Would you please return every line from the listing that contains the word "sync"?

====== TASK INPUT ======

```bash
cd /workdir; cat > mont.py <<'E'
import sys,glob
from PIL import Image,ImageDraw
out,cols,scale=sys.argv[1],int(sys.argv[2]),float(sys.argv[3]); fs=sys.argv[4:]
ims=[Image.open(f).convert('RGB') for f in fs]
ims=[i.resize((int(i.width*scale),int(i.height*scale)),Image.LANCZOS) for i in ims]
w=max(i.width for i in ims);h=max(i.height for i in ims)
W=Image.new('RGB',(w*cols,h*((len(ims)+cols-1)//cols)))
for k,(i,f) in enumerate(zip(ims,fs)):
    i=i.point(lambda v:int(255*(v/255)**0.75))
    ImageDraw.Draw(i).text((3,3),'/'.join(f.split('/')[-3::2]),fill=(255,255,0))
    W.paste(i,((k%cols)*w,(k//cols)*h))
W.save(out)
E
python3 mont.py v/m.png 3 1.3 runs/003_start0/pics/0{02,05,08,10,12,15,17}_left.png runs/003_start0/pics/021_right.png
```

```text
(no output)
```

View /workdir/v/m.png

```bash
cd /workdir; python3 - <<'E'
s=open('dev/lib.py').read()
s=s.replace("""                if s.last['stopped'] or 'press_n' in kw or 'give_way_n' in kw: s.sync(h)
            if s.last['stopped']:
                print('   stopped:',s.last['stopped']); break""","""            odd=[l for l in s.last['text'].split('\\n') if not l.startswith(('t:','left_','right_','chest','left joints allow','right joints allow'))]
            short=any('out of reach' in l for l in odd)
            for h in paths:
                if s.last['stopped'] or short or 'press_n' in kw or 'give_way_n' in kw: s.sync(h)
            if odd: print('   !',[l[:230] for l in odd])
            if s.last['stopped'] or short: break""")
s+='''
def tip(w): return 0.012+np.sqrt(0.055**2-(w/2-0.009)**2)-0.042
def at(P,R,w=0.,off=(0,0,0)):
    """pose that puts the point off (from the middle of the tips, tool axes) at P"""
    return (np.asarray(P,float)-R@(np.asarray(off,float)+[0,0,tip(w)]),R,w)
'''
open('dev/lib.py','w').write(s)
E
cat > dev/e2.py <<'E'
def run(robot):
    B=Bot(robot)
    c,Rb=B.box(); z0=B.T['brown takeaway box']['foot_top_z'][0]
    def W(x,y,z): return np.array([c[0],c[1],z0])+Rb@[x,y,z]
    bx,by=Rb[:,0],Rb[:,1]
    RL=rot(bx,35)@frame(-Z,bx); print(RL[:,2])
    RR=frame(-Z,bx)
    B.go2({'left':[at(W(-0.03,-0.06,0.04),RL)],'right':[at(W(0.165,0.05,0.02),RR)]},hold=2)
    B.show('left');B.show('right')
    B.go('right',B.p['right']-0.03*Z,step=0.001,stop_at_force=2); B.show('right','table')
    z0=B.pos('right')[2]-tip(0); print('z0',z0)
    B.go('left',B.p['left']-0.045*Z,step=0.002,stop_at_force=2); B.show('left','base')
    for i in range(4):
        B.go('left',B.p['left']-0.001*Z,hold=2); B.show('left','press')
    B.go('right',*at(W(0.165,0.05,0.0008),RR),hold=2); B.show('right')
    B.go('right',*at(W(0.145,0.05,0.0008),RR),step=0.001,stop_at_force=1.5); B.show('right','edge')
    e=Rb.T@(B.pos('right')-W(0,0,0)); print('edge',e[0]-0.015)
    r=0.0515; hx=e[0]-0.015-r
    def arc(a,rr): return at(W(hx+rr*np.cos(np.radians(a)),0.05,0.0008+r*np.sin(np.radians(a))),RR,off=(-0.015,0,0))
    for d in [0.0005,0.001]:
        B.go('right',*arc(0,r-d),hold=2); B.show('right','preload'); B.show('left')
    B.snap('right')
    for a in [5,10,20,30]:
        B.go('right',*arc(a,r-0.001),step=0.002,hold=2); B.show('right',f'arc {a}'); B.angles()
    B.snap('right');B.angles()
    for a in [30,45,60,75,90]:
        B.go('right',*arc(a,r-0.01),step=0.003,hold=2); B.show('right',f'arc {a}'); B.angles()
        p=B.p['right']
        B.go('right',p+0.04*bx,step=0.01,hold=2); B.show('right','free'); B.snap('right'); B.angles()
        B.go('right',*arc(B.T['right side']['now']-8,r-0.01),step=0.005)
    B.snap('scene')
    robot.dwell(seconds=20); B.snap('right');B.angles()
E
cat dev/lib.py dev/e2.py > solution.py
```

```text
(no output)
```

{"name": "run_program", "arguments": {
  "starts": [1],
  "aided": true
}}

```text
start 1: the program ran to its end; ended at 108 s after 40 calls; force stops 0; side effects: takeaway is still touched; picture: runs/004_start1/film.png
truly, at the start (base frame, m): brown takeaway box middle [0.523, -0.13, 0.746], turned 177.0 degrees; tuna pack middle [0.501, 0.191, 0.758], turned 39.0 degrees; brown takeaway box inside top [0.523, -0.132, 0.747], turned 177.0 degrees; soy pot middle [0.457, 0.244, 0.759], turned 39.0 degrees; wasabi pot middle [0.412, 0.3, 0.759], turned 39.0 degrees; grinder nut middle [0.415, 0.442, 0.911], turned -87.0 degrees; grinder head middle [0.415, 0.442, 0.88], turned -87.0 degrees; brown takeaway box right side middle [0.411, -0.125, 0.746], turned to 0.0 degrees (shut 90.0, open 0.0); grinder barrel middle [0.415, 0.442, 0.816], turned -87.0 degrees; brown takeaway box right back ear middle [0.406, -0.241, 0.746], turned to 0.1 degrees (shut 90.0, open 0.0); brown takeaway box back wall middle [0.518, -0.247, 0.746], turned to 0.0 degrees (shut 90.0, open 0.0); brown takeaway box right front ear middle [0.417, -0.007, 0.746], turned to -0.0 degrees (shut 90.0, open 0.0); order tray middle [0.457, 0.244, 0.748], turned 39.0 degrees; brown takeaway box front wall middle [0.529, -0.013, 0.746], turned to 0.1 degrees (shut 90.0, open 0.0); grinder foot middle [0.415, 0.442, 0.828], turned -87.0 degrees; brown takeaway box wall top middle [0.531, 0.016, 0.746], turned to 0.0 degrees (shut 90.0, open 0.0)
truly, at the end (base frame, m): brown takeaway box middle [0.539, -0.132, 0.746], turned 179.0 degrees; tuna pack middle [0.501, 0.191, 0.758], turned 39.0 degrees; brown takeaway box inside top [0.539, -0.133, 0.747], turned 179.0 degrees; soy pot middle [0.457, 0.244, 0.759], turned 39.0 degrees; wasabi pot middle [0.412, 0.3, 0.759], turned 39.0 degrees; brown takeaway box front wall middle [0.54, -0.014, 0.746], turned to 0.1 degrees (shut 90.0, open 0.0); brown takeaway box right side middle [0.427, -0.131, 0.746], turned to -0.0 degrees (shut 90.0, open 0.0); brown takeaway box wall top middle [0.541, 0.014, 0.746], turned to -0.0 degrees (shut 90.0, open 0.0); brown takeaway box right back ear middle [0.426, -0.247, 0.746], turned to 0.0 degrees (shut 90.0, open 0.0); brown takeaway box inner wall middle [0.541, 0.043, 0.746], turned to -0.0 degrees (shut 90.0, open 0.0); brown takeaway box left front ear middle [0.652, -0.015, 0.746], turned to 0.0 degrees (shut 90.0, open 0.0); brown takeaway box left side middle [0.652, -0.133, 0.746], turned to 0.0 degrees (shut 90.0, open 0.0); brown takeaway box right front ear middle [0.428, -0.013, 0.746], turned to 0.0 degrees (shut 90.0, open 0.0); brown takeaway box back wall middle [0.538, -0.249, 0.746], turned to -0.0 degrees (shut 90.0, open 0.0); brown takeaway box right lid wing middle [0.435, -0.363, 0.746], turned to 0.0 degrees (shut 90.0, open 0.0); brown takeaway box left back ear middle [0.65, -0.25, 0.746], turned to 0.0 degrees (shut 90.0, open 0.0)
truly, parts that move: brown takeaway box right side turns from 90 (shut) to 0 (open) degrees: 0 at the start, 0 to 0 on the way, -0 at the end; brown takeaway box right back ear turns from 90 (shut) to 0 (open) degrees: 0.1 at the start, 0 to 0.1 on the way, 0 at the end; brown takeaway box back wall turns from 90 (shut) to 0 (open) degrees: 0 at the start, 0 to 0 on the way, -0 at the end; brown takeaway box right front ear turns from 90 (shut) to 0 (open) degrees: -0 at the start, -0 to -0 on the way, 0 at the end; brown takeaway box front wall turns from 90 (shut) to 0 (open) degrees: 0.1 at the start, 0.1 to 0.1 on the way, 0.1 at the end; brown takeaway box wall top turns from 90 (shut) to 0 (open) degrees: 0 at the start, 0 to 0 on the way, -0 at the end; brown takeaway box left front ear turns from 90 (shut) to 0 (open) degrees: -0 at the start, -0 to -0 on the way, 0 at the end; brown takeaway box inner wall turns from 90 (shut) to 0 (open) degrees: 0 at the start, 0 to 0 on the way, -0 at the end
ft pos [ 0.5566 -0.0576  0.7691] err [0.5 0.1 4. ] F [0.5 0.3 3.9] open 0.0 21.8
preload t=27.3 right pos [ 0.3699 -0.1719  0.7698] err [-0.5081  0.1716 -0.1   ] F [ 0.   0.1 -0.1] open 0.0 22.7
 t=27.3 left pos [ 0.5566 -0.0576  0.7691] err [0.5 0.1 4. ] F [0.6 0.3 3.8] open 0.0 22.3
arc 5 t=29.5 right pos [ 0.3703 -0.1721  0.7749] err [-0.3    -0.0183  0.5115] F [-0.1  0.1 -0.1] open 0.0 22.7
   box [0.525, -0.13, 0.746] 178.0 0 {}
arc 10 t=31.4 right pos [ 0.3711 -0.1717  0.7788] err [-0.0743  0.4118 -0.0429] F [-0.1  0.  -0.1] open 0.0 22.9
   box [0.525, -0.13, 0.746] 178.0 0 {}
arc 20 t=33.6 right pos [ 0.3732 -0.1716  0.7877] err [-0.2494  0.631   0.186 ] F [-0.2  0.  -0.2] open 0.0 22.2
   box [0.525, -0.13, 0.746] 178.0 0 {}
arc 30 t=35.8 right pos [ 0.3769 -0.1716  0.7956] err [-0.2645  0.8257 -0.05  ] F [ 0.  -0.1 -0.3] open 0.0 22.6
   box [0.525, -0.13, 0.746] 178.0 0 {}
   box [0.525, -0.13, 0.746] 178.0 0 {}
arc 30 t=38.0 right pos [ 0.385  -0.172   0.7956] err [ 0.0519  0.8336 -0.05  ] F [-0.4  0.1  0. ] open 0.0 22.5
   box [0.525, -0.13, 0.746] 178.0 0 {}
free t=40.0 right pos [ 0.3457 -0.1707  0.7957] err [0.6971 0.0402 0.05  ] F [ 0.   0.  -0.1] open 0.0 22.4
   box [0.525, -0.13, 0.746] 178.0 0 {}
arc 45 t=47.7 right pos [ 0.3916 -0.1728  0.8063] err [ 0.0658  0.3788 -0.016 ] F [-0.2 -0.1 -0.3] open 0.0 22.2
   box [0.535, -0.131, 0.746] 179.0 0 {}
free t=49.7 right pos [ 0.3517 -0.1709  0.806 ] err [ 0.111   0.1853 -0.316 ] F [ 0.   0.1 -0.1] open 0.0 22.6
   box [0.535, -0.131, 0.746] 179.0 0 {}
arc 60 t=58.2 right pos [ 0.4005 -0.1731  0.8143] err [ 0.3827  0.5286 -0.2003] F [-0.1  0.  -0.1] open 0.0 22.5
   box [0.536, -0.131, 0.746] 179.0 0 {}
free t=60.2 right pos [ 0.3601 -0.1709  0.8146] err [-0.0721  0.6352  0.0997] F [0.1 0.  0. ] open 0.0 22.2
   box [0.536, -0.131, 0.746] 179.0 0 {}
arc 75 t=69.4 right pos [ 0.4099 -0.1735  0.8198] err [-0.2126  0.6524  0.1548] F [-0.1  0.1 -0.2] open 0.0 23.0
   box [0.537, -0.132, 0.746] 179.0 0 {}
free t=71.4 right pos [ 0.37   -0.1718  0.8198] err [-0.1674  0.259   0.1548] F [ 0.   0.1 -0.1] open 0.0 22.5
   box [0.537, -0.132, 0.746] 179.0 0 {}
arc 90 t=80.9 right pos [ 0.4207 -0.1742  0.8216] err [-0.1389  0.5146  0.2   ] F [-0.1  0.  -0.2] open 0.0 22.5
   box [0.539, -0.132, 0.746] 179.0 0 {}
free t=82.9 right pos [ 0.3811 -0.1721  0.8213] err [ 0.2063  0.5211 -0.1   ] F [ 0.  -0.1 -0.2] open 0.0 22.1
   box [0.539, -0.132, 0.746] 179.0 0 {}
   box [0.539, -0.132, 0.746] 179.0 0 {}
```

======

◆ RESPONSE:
s=s.replace("""                if s.last['stopped'] or 'press_n' in kw or 'give_way_n' in kw: s.sync(h)
                if s.last['stopped'] or short or 'press_n' in kw or 'give_way_n' in kw: s.sync(h)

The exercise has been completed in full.